Published online Mar 7, 2024. doi: 10.3748/wjg.v30.i9.1253
Peer-review started: December 15, 2023
First decision: January 4, 2024
Revised: January 11, 2024
Accepted: February 18, 2024
Article in press: February 18, 2024
Published online: March 7, 2024
Processing time: 81 Days and 22.8 Hours
Hepatitis B virus (HBV) reactivation (HBVr) represents a severe and potentially life-threatening condition, and preventive measures are available through blood test screening or prophylactic therapy administration. The assessment of HBVr traditionally considers factors such as HBV profile, including hepatitis B surface antigen (HBsAg) and antibody to hepatitis B core antigen, along with type of medication (chemotherapy; immunomodulants). Nevertheless, consideration of possible patient’s underlying tumor and the specific malignancy type (solid or hematologic) plays a crucial role and needs to be assessed for decision-making process.

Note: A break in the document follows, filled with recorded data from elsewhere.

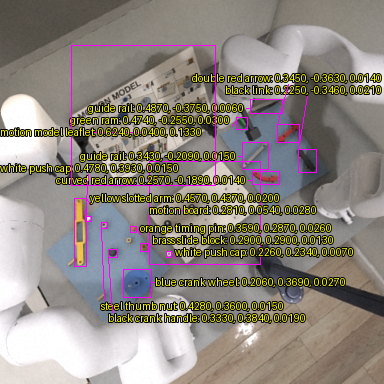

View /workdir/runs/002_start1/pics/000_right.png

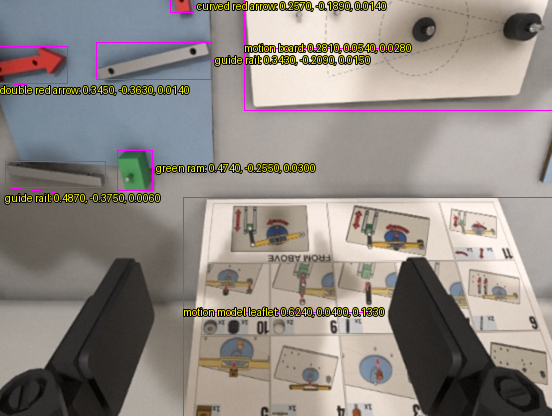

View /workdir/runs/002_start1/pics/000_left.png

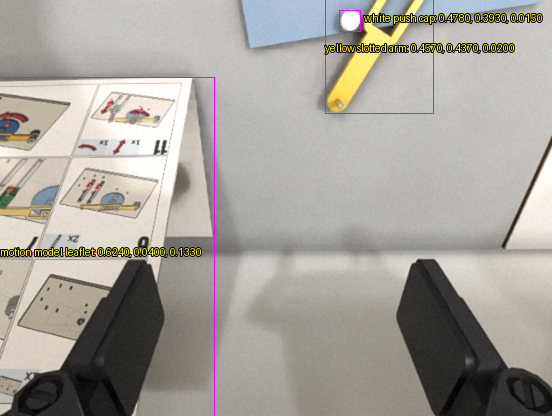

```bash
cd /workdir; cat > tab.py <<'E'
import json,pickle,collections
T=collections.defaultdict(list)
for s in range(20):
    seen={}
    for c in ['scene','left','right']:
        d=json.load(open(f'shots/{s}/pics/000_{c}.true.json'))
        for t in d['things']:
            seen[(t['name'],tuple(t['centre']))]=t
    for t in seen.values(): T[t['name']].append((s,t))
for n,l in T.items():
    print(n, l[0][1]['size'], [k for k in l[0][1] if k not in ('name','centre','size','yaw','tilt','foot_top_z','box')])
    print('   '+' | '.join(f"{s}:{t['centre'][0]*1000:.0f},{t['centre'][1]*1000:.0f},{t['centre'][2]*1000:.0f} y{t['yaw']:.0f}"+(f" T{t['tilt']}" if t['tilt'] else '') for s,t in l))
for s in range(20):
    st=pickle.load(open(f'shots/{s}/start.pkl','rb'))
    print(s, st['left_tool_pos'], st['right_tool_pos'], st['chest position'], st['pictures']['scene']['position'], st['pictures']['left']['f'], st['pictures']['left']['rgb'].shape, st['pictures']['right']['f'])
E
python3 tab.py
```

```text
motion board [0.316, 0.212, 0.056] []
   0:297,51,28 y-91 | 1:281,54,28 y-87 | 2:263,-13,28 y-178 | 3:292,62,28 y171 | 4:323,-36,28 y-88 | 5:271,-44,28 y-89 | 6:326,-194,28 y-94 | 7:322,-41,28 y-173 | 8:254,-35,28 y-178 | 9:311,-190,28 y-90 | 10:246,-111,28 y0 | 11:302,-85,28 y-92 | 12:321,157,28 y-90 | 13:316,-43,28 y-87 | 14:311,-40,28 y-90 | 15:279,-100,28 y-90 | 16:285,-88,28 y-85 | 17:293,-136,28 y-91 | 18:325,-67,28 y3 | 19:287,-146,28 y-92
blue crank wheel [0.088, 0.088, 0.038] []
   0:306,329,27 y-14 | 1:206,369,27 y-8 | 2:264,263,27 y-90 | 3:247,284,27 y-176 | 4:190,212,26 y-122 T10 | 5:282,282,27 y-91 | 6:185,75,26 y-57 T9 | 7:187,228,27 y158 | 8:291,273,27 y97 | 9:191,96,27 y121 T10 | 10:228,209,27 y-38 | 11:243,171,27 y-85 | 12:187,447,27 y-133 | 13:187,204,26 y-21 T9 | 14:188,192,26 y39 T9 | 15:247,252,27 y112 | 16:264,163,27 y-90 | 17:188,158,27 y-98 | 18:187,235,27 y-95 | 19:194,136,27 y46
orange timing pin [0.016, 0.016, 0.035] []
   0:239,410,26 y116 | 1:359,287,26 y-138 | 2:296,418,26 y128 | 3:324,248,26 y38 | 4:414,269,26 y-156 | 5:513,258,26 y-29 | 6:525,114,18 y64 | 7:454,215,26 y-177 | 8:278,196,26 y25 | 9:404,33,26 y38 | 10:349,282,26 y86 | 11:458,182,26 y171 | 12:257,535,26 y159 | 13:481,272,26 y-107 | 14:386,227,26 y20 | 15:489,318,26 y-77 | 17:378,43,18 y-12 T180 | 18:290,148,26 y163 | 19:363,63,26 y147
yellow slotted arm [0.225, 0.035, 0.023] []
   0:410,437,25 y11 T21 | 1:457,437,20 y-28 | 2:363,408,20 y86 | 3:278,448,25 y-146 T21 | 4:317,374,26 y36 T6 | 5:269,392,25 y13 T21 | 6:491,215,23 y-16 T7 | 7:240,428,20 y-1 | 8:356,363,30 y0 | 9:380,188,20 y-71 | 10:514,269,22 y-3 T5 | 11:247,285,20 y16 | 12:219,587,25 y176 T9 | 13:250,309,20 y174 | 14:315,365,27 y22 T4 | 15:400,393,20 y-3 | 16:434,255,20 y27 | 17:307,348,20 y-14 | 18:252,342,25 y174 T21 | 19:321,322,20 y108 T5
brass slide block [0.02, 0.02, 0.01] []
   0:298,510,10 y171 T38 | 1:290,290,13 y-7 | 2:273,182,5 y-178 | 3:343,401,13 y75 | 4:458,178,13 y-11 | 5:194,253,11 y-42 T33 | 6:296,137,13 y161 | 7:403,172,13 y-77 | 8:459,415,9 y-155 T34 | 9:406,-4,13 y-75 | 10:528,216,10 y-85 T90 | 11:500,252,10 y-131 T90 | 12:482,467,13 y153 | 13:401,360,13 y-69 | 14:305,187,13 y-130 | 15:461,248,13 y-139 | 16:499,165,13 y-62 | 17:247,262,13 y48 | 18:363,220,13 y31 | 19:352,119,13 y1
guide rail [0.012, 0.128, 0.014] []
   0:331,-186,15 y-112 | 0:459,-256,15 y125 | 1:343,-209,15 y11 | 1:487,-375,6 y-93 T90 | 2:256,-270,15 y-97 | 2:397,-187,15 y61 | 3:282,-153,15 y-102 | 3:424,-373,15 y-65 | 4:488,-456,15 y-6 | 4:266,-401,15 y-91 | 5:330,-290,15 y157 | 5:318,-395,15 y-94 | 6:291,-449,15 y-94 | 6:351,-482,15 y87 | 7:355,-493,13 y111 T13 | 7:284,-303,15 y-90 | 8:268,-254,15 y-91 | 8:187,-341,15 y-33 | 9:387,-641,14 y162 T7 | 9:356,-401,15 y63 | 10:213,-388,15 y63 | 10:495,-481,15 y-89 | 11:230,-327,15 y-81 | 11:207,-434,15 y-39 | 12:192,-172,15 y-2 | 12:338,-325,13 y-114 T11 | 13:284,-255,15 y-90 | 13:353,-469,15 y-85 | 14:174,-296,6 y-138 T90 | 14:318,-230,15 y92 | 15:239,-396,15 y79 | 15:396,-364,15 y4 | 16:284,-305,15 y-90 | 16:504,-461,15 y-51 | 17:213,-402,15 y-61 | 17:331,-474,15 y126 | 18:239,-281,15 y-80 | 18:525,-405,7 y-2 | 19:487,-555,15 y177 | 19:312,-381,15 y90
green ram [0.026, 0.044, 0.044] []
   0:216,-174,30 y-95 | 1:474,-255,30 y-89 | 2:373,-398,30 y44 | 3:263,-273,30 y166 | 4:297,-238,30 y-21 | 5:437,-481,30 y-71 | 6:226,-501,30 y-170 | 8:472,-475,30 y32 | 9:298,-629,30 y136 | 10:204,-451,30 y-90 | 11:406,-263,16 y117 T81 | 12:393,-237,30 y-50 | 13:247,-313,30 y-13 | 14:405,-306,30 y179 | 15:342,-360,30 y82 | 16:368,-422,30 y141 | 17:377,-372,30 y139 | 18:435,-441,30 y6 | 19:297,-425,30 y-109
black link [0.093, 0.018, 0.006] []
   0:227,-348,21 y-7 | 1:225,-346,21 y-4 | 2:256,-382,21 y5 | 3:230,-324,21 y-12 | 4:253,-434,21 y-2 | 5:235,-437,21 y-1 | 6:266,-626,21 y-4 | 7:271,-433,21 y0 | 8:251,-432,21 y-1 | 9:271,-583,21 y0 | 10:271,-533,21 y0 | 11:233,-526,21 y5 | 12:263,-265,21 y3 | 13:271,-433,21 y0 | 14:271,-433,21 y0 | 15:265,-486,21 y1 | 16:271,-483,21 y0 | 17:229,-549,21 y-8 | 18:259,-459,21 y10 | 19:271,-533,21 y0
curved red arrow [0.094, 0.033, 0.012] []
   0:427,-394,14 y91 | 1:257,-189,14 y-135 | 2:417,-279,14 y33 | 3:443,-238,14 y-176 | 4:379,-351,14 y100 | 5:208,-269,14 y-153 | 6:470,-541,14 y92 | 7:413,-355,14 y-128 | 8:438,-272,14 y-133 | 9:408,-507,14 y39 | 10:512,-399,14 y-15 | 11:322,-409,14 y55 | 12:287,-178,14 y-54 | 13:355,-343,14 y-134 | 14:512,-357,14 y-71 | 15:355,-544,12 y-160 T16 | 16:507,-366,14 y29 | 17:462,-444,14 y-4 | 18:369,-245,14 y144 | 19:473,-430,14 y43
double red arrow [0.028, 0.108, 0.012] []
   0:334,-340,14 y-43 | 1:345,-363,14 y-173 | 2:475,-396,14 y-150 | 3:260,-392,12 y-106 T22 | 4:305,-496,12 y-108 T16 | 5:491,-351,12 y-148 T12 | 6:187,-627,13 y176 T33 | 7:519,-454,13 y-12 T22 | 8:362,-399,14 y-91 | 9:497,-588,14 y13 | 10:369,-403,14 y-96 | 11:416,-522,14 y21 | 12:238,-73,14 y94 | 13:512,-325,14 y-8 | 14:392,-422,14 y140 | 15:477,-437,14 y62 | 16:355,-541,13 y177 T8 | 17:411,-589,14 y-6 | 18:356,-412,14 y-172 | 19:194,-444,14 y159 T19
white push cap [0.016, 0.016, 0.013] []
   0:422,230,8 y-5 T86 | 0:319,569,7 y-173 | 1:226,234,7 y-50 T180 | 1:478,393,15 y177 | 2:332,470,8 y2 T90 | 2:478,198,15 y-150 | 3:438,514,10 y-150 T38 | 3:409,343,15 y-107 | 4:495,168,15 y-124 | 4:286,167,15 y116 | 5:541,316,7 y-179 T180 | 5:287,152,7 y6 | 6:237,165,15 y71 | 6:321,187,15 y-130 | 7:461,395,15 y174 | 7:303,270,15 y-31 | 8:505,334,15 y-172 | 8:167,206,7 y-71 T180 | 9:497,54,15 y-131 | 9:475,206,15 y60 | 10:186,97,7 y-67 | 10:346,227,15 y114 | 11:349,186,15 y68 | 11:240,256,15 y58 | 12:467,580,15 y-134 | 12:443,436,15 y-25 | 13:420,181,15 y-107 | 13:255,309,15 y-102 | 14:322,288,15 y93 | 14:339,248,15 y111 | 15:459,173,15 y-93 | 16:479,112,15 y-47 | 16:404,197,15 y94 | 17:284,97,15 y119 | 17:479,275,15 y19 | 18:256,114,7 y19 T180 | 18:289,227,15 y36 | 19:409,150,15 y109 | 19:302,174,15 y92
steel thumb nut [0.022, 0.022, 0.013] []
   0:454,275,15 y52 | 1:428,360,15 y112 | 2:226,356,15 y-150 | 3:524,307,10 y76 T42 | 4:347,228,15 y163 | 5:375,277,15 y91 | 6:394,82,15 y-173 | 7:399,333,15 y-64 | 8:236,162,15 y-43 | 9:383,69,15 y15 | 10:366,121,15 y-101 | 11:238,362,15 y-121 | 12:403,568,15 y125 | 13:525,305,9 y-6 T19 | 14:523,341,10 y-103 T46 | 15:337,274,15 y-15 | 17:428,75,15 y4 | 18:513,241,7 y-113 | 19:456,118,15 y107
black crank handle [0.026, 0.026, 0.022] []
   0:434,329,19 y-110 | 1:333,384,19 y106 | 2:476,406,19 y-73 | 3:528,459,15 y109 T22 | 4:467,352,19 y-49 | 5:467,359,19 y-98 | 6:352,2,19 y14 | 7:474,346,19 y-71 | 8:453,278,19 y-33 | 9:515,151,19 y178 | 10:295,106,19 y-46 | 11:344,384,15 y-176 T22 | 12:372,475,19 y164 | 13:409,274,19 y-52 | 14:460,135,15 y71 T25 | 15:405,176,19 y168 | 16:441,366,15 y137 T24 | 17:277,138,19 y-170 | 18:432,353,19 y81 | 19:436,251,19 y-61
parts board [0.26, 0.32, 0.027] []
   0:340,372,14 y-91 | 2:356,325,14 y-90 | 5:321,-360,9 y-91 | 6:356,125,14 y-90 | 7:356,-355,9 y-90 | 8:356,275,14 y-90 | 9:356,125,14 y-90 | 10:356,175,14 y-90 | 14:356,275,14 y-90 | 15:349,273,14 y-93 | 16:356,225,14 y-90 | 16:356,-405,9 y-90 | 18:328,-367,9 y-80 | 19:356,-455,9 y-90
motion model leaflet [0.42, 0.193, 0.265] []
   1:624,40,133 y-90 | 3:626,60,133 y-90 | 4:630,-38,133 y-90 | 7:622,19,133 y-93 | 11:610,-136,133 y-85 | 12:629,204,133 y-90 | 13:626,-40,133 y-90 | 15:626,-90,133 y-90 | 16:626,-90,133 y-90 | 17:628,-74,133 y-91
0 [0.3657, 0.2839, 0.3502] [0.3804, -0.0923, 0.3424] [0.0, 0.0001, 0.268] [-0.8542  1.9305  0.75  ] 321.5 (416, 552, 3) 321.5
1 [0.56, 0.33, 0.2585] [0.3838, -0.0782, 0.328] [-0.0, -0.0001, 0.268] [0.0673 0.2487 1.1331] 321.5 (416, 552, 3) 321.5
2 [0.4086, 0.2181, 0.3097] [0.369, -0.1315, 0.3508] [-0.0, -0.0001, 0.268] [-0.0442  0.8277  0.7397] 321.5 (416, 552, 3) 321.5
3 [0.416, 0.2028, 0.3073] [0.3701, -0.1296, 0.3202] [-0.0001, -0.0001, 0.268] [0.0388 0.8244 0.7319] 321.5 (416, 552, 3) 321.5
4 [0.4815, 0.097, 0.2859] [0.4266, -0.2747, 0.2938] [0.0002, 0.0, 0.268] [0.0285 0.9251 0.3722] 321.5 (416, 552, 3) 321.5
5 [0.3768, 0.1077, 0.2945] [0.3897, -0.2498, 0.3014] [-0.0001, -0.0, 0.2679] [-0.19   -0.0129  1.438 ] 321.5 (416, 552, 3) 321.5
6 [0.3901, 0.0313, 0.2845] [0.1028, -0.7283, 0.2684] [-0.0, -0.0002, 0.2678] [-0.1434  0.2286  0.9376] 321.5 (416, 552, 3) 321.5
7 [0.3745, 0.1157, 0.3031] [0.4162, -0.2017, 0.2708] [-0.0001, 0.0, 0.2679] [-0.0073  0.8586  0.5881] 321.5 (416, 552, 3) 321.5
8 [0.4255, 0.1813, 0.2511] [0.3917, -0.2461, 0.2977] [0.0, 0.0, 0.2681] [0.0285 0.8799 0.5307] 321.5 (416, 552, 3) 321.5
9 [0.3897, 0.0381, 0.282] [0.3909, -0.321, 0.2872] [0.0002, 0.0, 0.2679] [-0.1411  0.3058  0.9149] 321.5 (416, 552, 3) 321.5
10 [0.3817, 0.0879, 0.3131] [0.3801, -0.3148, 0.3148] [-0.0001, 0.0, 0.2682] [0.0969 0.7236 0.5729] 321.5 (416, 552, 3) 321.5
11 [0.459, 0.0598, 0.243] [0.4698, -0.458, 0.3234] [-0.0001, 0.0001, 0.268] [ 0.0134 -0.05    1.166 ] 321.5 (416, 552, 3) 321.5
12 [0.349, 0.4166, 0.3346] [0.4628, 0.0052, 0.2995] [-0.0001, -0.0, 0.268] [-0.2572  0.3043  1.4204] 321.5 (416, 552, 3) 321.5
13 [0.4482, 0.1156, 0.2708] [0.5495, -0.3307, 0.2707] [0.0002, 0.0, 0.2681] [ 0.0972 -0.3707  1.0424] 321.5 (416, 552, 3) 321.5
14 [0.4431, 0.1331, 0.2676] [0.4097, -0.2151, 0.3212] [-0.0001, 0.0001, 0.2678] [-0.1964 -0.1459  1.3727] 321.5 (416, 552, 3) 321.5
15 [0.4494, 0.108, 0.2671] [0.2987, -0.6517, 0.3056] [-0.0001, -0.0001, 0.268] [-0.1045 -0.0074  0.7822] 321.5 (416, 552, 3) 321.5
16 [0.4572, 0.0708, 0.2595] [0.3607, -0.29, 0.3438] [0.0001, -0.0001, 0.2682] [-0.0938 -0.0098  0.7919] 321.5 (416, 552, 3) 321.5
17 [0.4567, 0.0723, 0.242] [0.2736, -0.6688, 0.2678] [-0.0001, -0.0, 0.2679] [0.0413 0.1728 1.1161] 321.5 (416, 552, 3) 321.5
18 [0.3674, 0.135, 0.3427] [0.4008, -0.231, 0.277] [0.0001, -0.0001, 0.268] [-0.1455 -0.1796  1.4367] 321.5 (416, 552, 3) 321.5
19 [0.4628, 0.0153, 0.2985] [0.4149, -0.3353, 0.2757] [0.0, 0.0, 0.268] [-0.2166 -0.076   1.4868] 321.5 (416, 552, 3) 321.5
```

Core Tip: Hepatitis B virus reactivation (HBVr) is a clinical challenge among patients receiving chemotherapy for solid tumors or hematologic malignancies. The emergence of novel immunosuppressive and immunomodulatory agents requires expertise in delineating the risk of HBVr associated with each drug class. Classifying the risk of HBVr into low (< 1%), intermediate (1%-10%) and high (> 10%) allows physicians to understand in whom nucleos(t)ide analogues (NAs) are required to avoid potential progression to liver failure and death. To note, according to guidelines, patients without immediate indication for NAs should undergo serial monitoring of blood test for transaminases and HBV profile, including hepatitis B surface antigen status and HBV-DNA titer.